Saturday, September 24, 2005

This blog will be down for a few weeks.......... It's adventure time !!!!

thanx to my friends, who visit on occasion.... i am shutting down for a couple of weeks while i metamorphose into an entirely new world of existence..... this is my farewell to Panama City, FL..... i am moving to Birmingham, AL to be with my wife and new family there.... in brief explanation, our oldest daughter got accepted to ASFA (alabama school of fine arts) which is rated like the 4th best high school in the nation.... virtually guaranteeing a college scholarship and located in Bham, AL..... there are all the pros and cons in my head about the move.... i quit my job already @ FSU in Panama City...... the 3 biggest pros are i will be actually living w/my wife and family for the first time (there's a 4th 'pro' included in the middle of that statement.... but i won't touch on that right now {eg})....... we are a stone's throw from the Appalachian mountains (i haven't been camping in over 8 years..... my favorite recreation when i lived in Colorado).... and NO FUCKING HURRICANES !!!!!

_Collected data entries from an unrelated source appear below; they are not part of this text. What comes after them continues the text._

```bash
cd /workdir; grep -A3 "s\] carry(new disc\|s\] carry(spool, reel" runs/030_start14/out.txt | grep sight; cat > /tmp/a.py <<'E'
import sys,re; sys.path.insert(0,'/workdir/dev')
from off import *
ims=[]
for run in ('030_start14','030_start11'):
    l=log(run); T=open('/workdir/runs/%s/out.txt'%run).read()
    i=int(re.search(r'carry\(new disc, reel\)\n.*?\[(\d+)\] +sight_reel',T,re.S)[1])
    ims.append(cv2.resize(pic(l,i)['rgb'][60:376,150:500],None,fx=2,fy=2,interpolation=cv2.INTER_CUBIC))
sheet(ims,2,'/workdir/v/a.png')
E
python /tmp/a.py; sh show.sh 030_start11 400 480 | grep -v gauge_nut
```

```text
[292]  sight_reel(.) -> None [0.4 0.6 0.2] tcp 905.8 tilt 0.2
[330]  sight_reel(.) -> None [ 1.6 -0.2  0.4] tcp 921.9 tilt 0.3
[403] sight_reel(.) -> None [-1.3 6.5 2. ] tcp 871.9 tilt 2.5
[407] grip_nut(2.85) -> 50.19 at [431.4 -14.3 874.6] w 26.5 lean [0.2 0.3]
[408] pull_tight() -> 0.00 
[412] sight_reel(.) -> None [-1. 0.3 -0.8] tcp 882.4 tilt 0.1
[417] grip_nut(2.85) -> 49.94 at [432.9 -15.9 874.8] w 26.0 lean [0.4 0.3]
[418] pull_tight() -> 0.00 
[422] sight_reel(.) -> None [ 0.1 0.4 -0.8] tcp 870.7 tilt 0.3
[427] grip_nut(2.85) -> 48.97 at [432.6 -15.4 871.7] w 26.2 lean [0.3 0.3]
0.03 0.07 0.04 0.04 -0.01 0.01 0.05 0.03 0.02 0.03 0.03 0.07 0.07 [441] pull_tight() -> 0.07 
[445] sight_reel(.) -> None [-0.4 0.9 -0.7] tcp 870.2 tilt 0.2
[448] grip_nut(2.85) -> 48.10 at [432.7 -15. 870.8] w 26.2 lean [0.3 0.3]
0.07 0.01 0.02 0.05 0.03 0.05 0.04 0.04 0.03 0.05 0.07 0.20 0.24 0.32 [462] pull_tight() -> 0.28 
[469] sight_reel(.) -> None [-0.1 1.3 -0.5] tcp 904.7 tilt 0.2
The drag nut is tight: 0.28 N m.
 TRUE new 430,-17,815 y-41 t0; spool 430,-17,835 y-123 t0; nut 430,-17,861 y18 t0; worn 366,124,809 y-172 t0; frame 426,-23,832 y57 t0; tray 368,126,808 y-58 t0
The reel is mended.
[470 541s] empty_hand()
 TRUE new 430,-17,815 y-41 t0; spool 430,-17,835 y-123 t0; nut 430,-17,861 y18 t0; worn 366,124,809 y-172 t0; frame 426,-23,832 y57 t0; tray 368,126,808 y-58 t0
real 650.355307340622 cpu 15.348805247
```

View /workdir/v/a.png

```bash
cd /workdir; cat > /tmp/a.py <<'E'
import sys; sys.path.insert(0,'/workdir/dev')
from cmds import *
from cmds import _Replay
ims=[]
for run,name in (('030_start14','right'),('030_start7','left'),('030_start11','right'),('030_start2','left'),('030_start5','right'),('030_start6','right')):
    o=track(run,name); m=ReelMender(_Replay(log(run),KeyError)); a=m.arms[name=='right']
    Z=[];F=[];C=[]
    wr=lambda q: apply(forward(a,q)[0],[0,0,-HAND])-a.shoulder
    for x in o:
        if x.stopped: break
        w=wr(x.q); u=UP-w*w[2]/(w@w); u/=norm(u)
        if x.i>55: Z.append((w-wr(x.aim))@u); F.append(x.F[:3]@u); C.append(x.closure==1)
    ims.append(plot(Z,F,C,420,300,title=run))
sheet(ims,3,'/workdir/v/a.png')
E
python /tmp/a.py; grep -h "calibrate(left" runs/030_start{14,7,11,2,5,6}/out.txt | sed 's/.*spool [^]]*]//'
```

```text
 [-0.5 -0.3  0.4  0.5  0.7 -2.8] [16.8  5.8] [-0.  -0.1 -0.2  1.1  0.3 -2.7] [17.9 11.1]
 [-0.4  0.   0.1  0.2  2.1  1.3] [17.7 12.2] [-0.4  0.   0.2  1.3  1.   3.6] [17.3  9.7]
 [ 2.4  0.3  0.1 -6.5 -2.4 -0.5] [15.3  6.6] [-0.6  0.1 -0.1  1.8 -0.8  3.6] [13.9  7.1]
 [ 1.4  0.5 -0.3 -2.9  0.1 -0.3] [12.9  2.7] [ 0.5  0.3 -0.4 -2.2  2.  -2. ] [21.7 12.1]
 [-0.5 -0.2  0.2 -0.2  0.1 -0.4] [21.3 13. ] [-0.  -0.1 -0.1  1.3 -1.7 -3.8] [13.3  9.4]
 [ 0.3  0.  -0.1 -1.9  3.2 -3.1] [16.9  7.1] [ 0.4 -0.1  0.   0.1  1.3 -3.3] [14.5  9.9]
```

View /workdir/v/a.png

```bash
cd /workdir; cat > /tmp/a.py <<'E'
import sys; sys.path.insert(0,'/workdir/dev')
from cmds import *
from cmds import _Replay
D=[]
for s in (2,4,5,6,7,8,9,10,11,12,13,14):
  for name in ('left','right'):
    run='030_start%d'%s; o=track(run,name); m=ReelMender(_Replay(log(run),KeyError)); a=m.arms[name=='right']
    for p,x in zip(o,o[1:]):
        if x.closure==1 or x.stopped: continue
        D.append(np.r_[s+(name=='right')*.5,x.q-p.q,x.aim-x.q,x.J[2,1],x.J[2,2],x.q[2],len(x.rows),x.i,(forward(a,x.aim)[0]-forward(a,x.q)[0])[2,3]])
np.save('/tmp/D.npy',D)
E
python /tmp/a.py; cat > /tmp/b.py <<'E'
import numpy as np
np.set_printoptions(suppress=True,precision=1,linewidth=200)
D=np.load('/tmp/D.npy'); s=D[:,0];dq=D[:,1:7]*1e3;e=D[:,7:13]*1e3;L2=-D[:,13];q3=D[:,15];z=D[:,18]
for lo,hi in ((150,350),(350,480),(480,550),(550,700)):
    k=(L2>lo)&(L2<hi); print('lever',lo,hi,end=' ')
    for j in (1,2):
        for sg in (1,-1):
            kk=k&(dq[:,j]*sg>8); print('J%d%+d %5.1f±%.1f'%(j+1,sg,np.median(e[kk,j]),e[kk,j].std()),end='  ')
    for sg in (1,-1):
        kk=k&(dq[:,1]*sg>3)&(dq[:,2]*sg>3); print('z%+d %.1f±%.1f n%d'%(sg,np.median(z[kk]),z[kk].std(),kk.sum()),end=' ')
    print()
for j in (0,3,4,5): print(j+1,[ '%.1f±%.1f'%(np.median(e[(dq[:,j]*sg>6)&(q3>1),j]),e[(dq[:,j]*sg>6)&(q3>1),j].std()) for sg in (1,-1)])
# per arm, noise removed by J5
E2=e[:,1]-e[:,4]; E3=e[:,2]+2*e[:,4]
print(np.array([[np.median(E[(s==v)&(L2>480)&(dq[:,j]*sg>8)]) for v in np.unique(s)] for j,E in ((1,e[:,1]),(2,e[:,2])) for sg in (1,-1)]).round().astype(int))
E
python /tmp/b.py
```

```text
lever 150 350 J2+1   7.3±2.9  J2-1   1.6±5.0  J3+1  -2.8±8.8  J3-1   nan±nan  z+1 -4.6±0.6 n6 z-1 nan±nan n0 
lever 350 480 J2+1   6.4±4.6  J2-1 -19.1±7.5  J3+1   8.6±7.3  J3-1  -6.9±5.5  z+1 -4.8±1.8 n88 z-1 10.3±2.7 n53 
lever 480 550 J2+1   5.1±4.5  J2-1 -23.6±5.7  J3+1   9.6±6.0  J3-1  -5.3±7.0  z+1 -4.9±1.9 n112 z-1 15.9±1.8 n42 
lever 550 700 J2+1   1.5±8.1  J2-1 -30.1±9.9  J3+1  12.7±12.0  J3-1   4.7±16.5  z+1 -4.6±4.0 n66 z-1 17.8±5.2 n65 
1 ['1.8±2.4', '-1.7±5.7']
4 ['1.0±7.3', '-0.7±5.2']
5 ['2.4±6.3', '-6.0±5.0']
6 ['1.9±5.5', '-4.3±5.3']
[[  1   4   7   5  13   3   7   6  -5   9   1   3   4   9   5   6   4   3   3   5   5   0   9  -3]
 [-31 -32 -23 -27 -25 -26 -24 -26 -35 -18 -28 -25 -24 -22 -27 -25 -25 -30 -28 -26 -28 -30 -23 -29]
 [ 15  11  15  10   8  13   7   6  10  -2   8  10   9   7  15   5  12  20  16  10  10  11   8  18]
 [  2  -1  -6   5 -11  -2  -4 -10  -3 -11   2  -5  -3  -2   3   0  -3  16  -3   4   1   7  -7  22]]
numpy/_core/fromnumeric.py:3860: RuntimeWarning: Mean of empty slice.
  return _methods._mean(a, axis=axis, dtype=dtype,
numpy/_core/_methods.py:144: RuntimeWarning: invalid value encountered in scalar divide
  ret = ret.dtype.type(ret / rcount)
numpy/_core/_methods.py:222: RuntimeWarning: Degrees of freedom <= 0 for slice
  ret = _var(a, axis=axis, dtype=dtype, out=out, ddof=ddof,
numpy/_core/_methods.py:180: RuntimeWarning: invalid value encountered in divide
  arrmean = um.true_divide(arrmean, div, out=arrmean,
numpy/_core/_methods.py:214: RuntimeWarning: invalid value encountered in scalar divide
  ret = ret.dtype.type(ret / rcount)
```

Farewell Panama City, Florida




































Who or What I Am

you capture a moment
without slicing
or dicing
you smile
carry it in a backpack
wave goodbye over your shoulder

you refuse to

add up the
seconds
minutes
hours
days
years

you, uh

just leave

eyes forward

... and suddenly
you're in
a new
and wonderful
place

damn i love my life

and who or what i am



Tomas

Monday, September 19, 2005

for those you love, please make out a living will... in honor of Terri Schiavo and my brother, David Thomas

With No Explanation... 8-22-96

I.

"Raise your foot David"
somebody says
eventually his foot raises
I could tell my dog
"scratch Reckless"
eventually
he will scratch

It is the faith
the false hope
the not wanting to let go
(or admit)
that
masques
their rational thought
that masques
the promise
that tears this family apart

II.

He walks up to his brother
propped up
in a wheelchair
mouth open
tongue flicking
without intent
the blank stare beyond us all
for one brief second
he flashes
on a time
before the accident

It seems
at least right now
it was a perfect time

before the blank stare
before the drool
out the side of his mouth
as incomprehensible
as it may seem
he reads the lips
the silent babble
hears the words
from a far distance

get me out of here

He draws a loaded
38
from under his shirt
without hesitation
aims
pulls the trigger
silence
(other than the ringing
in his ears)
silence and then
some weird sensation touches his brow
a kiss

before he is wrestled to the ground by the orderly
before the cops
an' the courts
an' the rest of the family
an' the whole damn world
condemn him

a sacrifice
not for himself
not for the selfish
or the survivors
or the betterment of all

but for the moment
for the betterment
of one
the one
who's gaze
has pleaded these silent whispers

help me
get out of

this

for who's past should not be
desecrated
because of faith and concerns and even love

Specified
long before this ever
happened

I told you all

I do not want

this

All of them listened
am I the only one
who heard ?


Tomas

Monday, September 12, 2005

for Kuroaki....




Cockroach Revenge


Monday nite
i glance around the apartment
the computer sits alone
i sit alone
the plants
well they all commune
they all get watered every week-end
at the same time
B B King leans against the wall
black and white
and smilin’ that wonderful smile
he has
tellin’ me
that the blues
ain’t about bein’
blue
they’re ‘bout
lettin’ go

No sign of cockroaches
i can’t believe
i finally squashed
every
single
one
under my fist
brown stains on white walls

Perhaps the cockroach word
is out
stay away
from that crazy
mother fucker

I turn off the fan
listen for little cockroach
footsteps
under the futon
or behind the bookcase

Nothing

“I know you are there !”
i shout
“just stay outa my sight
and maybe we can get along”

Not sure why i hate the damn things
so much
i mean
they’ve been around a lot longer
than us
they figured out how to survive
by scurrying
and hiding
in dark places
by bothering no one
if not by accident
tickling across my hand
draped to the floor
awaking me
from a
not so perfect dream
and making me
sit up quickly
pulse racing
flicking my hand
trying to gather my senses
unsure of where i am
for a moment
or where i have just been



Tomas

Sunday, September 11, 2005

in remembrance

poetry by my loving wife, Karla Sasser.........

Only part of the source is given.